Tuesday, May 20, 2003







Burkard's Blog of Columbus, Georgia



BURKARD'S BLOG



20 MAY 03: LET'S ROLL



This afternoon, for the first time in five years, I went bowling. Pick up and drop down a heavy object enough times, and it might qualify as weight training.



I piled up a stack of coupons for free bowling games, by eating Banquet frozen dinners -- but they're only good during the day, Monday through Friday. Since I'm still working an overnight shift and sleeping during the day, I should get doughnuts before or after the game. Then I'd REALLY live the life of Homer Simpson.



I pulled in to Peach Bowl Lanes a bit after 5:00 p.m. - and out of 54 available lanes, only TWO were in use. So it was a perfect time to try my first bowling in years. Hardly anyone was around to stare at me and laugh -- and even better, nobody was smoking.



(The last time I bowled was in Toronto in 1998, at a small center in the basement of a strip mall. I was all alone that afternoon - and it DID feel like the operators needed a TV to watch or something.)



While the game of bowling was free with the coupon, I still had to rent shoes. I'm thrilled to report my size-eights were red on one side, blue on the other and white in back. Those shoes weren't circus-clown looking - in this day and age, they were downright patriotic.



Picking a bowl from the rack behind lane 22, I started throwing with no warm-up at all.

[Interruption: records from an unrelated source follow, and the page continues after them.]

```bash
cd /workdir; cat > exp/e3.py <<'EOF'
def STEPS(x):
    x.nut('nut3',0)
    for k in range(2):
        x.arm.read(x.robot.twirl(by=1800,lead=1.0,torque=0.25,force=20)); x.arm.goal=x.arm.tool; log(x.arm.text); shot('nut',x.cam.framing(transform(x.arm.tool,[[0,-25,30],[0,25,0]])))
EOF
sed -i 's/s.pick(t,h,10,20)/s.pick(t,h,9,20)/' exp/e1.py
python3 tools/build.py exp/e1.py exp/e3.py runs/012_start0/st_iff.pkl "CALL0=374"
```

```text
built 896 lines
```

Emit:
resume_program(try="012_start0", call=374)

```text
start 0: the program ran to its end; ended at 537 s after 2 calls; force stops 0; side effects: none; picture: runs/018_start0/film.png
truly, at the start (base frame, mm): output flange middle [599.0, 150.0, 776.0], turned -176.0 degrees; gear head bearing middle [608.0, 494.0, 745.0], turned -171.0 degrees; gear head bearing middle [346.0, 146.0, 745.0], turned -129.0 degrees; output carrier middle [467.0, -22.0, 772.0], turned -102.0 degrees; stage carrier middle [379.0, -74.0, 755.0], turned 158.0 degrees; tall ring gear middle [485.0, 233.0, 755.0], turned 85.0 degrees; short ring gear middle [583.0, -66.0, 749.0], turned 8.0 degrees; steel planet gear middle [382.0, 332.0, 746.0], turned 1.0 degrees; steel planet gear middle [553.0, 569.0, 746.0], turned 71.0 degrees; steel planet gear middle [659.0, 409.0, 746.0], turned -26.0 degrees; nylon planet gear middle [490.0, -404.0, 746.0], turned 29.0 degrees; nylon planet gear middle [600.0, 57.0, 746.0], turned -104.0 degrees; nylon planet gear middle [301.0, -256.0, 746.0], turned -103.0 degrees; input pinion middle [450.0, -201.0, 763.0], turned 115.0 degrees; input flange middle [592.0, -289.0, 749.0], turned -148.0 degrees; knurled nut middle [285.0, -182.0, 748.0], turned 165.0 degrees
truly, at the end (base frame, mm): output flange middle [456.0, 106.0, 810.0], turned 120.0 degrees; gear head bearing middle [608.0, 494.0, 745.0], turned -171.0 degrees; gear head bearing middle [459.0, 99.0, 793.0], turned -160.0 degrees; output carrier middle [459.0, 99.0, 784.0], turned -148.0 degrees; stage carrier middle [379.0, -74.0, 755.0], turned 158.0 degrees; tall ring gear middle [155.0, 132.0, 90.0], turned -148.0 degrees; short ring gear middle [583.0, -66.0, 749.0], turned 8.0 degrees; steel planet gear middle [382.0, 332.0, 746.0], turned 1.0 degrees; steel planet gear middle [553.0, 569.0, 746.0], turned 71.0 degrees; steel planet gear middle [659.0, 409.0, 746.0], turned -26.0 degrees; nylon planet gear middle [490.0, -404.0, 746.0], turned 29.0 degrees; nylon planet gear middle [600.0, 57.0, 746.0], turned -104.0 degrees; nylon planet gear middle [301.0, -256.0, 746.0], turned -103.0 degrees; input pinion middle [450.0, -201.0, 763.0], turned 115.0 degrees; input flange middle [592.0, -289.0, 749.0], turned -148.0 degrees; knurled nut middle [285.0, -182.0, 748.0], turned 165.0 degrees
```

If you see me leaning to the left for the next day or two, that's why....



But seriously: I wound up with one strike, two spares -- and only TWO gutter balls, on second shots. Remember when the announcers on "Bowling for Dollars" called it the "channel," because gutter sounded too low-class?



After I bowled a strike in the fifth, a strange thing happened. My shots in the sixth never registered on the computer scoring system. Either bowling centers now have a "free frame" policy I didn't know about, or the computer was absolutely shocked.



My final score was a record high for me in ten-pin bowling - a 106. I could have finished in the 130's, but I missed the six-pin twice and the ten-pin once for easy spares. They set those pins simply TOO close to the gutters.



As I left the lanes feeling satisfied, I saw someone walking up with a bowling bag unlike any I'd ever seen - on wheels. Since when did a bowling center start looking like the airport?



So why is a bowling center so empty on a weekday after school? Even without a coupon, a line of bowling and shoe rental only costs about five dollars. But it seems the only balls many young people want to roll these days are trac-balls, on video games.



I read statistics some years ago showing the Columbus and Montgomery areas have the smallest concentration of bowling lanes in the country. Maybe around here, the only targets people want to aim at are the moving ones they can shoot with guns.